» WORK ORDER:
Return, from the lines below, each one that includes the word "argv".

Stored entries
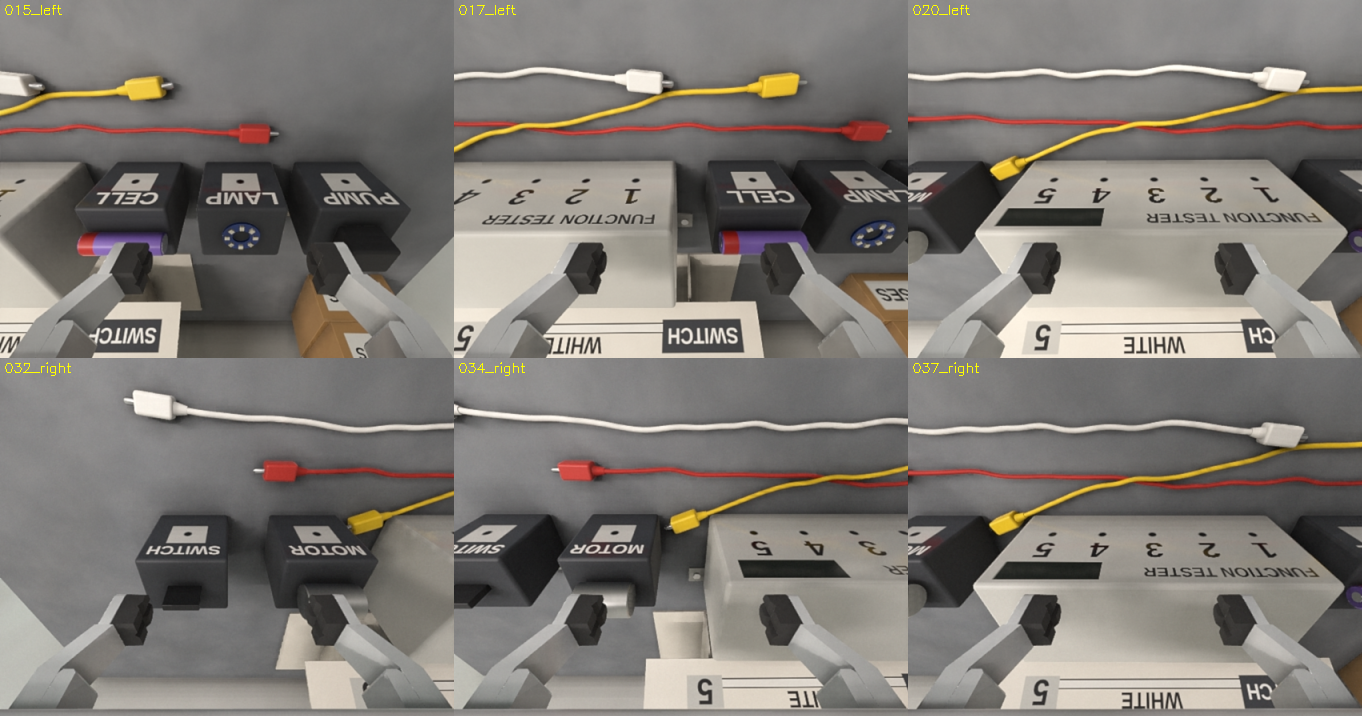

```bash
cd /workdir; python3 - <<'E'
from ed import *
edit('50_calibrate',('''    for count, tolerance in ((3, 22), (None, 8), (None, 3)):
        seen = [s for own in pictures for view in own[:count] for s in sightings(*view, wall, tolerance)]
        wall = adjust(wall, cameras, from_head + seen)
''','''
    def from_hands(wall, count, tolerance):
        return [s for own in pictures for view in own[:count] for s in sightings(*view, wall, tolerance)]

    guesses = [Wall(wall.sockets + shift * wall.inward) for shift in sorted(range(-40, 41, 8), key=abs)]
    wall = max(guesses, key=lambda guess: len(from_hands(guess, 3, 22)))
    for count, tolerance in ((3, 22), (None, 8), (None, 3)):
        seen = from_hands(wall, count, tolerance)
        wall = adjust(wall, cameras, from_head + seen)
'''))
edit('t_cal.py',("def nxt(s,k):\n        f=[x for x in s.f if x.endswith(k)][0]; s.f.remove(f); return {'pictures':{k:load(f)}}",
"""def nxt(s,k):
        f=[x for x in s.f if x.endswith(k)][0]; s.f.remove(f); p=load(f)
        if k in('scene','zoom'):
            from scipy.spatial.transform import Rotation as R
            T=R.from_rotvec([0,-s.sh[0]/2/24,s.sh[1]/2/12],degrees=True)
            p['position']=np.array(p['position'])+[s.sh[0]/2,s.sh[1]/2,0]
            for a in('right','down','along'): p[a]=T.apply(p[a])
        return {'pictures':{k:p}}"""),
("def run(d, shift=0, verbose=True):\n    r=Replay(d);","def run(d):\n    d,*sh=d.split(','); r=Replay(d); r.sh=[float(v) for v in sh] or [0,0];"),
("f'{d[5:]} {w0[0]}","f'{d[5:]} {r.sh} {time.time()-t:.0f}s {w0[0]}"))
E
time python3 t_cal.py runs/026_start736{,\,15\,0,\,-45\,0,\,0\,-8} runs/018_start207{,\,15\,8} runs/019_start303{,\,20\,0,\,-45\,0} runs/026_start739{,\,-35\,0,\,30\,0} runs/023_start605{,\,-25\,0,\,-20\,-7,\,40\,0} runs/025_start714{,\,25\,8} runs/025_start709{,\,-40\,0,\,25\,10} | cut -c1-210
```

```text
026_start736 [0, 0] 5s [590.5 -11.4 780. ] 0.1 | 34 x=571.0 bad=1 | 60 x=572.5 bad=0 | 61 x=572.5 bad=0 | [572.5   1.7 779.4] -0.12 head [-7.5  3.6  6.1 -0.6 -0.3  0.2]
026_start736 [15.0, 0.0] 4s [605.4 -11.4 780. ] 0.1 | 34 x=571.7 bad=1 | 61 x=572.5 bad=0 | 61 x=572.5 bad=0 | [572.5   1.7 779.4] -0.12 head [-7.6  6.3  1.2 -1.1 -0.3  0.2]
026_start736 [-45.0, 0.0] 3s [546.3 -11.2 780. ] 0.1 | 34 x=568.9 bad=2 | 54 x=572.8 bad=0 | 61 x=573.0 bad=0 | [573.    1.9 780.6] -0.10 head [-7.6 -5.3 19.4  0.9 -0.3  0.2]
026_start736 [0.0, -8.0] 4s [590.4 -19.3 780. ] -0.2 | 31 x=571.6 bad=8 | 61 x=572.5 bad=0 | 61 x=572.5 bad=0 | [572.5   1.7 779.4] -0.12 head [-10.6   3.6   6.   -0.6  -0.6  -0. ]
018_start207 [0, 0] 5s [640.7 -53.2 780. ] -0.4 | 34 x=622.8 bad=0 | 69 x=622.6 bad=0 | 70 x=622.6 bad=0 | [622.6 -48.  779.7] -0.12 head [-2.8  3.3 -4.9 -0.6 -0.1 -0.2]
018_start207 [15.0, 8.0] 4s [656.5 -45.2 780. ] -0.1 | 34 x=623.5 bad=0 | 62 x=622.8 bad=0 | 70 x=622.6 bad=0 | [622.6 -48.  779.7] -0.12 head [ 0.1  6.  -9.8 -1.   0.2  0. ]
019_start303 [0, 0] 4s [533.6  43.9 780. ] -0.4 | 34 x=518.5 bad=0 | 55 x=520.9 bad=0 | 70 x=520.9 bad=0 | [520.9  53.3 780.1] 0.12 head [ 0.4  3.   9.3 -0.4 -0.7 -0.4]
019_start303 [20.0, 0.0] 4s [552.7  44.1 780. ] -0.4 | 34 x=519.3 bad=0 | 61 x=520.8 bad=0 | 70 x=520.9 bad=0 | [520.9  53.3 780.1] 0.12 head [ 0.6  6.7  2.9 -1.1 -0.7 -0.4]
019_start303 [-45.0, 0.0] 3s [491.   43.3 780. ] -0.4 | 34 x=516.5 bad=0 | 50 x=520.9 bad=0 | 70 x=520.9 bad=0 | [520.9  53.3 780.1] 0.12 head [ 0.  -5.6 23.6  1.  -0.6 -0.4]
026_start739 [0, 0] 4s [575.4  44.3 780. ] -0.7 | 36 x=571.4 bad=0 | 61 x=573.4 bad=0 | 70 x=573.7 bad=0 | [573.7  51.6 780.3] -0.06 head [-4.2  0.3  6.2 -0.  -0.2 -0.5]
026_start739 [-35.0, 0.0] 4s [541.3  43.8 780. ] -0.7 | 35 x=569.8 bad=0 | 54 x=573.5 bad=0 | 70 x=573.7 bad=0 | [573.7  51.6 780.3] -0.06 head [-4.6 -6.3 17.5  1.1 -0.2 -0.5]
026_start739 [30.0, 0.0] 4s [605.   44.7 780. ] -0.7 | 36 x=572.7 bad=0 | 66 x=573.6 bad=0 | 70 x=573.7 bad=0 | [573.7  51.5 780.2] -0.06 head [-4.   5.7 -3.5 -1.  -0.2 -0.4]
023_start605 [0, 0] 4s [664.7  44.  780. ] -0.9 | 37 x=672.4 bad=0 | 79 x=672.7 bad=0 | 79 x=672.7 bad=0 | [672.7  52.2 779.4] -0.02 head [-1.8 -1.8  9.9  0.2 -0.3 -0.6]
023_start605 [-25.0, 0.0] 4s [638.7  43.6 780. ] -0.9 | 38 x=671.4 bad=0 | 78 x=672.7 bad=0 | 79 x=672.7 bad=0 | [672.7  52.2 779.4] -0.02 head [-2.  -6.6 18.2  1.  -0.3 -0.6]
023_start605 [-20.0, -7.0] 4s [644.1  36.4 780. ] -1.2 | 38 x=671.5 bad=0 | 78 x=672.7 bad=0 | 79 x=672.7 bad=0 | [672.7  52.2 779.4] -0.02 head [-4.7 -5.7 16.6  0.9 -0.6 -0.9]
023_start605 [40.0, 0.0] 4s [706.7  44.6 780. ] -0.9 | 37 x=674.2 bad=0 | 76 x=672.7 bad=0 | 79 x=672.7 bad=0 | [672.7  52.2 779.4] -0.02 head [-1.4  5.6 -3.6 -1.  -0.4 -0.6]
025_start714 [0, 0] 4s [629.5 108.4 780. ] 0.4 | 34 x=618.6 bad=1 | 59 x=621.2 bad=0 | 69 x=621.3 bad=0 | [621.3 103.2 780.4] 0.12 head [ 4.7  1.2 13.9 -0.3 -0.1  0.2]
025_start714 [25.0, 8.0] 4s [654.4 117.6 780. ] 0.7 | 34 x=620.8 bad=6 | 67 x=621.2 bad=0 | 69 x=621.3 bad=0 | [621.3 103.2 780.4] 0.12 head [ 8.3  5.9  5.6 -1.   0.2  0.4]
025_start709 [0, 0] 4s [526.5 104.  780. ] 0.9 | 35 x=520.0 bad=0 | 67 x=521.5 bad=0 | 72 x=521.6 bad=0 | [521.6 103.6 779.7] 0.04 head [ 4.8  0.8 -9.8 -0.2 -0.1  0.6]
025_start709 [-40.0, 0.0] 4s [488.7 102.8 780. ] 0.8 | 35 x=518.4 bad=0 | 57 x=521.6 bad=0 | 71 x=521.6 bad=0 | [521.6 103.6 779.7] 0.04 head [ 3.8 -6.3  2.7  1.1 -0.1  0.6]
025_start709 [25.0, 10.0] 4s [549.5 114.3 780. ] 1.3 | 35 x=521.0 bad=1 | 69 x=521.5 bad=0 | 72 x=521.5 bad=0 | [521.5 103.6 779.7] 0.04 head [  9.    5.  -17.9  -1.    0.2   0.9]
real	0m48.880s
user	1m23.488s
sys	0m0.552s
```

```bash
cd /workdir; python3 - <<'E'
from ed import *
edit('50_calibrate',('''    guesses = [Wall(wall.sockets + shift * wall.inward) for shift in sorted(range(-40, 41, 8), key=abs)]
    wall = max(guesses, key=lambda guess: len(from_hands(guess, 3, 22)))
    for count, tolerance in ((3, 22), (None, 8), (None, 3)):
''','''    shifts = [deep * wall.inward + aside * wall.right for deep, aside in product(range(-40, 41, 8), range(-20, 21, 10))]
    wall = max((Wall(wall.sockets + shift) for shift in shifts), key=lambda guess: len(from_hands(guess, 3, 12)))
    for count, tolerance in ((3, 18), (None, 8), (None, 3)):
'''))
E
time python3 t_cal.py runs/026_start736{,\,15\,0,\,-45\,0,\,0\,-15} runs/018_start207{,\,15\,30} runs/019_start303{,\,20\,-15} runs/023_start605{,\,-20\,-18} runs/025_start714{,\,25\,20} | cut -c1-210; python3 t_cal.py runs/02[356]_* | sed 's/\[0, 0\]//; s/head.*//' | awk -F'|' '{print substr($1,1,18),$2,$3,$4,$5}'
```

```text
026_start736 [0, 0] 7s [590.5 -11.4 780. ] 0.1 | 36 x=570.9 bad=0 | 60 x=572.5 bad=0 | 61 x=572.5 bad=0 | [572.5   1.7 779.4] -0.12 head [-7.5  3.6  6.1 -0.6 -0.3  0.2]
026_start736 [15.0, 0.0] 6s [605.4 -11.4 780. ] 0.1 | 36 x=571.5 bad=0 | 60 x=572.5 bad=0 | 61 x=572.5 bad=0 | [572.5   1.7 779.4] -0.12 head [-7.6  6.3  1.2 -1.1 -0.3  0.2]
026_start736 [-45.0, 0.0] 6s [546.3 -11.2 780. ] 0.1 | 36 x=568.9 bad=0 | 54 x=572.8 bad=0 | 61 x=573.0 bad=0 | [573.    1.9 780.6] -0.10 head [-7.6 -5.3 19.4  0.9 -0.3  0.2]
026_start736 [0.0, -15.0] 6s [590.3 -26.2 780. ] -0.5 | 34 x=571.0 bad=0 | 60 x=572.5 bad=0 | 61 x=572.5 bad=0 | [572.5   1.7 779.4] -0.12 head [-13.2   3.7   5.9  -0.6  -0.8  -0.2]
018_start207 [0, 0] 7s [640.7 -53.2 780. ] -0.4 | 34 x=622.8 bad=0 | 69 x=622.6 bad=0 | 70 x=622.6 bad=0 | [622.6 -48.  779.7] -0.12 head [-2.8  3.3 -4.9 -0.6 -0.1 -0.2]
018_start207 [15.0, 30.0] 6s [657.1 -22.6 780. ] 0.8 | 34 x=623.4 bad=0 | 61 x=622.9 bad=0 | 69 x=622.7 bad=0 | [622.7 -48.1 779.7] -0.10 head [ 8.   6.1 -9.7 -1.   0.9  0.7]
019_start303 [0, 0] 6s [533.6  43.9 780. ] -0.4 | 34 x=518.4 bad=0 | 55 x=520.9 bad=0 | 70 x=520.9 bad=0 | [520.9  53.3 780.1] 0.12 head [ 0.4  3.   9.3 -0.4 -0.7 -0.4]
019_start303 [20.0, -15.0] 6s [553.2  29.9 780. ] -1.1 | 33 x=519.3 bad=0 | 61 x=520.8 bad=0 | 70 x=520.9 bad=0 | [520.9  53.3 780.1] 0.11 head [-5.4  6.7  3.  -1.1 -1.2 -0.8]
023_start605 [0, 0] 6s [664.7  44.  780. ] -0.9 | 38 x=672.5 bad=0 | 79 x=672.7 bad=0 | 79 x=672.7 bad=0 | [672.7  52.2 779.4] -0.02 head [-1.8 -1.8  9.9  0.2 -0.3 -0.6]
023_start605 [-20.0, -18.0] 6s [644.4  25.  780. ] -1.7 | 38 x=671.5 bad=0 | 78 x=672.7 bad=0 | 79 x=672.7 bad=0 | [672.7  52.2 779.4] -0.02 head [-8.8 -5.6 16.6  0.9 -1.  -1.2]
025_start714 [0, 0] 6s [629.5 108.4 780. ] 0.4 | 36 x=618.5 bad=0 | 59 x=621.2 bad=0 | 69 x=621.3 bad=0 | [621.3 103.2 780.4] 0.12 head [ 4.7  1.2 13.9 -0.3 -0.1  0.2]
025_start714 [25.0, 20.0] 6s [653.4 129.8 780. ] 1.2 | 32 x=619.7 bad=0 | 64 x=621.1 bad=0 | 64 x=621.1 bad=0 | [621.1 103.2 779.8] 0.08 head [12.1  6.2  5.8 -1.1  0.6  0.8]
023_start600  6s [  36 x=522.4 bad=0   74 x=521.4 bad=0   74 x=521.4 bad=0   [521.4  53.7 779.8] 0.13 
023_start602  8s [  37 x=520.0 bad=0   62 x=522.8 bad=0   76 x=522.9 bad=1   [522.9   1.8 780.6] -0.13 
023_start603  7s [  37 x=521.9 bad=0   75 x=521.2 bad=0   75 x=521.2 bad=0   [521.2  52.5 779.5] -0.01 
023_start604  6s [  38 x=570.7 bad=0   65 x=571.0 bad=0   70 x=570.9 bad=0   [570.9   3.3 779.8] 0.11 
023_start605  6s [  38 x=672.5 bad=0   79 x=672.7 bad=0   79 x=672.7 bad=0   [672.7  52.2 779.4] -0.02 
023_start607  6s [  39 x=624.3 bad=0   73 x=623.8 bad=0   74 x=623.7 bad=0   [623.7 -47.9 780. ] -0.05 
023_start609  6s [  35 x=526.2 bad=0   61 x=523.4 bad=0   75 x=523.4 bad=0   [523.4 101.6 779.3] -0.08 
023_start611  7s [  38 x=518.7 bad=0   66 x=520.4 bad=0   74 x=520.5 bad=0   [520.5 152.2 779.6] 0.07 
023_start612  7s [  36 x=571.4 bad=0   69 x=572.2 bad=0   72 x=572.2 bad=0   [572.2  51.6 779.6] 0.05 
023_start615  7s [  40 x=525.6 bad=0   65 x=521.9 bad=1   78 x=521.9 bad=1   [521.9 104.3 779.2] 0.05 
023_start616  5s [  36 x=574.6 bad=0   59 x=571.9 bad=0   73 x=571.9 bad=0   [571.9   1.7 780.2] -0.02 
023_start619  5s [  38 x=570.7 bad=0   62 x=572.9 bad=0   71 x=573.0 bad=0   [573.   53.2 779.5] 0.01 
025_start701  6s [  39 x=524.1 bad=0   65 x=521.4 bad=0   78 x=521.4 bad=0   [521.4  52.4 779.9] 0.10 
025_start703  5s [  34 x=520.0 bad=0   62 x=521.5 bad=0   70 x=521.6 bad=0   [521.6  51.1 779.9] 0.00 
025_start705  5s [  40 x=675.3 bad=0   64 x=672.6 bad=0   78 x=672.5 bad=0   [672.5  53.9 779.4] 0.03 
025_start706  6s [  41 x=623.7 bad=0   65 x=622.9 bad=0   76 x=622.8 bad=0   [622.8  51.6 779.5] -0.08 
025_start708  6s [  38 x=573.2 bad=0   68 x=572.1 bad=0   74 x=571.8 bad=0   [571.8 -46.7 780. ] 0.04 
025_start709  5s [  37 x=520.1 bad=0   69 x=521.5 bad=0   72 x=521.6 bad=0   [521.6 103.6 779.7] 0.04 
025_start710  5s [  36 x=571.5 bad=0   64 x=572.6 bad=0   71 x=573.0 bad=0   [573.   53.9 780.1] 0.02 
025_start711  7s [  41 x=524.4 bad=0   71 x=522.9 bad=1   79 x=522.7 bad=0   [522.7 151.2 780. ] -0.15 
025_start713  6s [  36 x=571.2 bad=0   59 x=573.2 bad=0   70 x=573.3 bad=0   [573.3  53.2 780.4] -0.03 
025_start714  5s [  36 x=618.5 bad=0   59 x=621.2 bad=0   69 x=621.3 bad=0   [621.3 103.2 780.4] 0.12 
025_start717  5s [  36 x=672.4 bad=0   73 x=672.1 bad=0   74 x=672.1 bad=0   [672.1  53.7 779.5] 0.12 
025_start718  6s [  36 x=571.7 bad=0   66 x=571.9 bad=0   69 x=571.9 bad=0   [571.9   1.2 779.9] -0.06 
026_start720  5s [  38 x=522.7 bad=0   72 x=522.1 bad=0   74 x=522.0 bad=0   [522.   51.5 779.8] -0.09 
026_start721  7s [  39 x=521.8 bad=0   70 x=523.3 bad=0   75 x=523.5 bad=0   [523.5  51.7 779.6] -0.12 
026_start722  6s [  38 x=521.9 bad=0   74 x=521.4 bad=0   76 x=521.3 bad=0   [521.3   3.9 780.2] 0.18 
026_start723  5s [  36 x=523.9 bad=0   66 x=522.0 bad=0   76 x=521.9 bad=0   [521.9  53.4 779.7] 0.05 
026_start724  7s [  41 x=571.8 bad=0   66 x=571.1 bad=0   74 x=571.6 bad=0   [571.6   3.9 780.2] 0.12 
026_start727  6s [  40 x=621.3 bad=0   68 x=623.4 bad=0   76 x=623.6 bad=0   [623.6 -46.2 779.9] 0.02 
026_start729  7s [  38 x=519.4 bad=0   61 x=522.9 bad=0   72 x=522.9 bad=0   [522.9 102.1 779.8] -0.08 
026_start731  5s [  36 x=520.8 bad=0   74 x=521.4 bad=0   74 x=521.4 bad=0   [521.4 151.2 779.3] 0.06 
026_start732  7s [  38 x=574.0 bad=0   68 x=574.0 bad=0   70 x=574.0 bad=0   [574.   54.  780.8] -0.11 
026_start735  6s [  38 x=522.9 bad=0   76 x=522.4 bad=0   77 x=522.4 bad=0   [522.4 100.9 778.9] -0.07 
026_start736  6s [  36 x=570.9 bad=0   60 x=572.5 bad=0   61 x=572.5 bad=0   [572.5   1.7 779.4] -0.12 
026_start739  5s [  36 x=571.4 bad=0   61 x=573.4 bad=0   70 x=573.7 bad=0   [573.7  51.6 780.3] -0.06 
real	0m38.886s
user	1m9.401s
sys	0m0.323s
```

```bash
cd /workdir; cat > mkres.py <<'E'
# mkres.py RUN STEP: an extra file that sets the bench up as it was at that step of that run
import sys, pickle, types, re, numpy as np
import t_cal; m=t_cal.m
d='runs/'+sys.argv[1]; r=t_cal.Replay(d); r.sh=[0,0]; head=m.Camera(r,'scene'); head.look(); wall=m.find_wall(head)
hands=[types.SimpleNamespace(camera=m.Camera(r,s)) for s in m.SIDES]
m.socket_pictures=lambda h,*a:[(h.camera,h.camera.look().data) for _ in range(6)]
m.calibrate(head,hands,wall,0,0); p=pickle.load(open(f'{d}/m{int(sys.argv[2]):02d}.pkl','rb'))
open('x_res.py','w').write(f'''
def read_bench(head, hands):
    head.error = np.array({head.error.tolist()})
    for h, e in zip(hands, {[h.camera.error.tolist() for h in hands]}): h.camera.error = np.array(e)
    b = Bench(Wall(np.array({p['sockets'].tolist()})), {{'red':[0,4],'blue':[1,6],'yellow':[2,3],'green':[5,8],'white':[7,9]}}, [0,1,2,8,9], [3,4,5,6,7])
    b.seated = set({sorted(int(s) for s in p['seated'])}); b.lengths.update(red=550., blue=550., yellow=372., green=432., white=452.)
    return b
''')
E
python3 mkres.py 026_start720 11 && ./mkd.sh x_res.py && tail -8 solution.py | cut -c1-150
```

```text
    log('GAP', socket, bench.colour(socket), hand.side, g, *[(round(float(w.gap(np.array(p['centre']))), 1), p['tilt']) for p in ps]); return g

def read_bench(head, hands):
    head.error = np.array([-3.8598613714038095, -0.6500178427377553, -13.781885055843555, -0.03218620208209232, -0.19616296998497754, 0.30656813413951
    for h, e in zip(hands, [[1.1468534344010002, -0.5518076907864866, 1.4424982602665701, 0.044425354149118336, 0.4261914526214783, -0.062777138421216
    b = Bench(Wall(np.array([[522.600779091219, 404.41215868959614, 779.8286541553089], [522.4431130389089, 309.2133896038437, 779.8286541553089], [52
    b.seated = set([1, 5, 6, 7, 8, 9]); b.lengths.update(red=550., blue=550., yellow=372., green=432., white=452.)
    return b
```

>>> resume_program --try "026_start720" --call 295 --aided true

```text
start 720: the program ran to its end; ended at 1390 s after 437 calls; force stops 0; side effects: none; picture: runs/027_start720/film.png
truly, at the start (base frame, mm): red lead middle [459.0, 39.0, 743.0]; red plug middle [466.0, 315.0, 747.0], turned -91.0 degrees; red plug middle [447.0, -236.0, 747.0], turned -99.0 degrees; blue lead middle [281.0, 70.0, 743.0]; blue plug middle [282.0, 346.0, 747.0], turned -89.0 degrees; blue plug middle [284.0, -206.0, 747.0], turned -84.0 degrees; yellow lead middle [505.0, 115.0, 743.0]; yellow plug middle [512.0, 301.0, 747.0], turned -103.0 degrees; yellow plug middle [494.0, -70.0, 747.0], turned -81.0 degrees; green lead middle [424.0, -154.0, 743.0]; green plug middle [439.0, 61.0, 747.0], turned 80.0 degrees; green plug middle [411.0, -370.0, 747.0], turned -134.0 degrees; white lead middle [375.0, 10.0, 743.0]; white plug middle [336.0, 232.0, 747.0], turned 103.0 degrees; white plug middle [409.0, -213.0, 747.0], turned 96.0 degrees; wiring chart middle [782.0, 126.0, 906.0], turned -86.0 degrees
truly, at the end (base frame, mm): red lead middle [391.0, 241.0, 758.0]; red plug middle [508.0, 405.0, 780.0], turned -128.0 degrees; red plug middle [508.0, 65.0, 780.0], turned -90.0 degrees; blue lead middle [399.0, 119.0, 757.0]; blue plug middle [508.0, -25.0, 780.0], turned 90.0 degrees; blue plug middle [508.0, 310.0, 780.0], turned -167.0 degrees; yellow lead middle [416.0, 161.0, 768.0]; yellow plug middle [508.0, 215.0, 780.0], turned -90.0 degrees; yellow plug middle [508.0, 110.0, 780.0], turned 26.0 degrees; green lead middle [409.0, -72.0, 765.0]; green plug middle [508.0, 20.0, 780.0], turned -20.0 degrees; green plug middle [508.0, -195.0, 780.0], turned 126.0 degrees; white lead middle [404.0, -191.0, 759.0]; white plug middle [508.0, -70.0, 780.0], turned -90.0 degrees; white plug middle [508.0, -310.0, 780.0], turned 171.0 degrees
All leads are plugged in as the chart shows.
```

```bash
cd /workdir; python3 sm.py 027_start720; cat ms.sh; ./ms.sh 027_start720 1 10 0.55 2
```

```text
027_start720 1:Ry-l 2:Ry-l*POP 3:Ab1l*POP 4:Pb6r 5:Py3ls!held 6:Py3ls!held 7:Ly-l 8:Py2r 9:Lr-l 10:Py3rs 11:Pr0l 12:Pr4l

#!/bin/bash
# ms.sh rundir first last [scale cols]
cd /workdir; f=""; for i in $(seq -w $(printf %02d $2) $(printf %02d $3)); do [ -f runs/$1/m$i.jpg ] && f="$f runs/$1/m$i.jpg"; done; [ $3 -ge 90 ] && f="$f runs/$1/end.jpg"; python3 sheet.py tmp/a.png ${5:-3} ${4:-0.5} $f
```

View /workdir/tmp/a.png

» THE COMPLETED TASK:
d='runs/'+sys.argv[1]; r=t_cal.Replay(d); r.sh=[0,0]; head=m.Camera(r,'scene'); head.look(); wall=m.find_wall(head)
m.calibrate(head,hands,wall,0,0); p=pickle.load(open(f'{d}/m{int(sys.argv[2]):02d}.pkl','rb'))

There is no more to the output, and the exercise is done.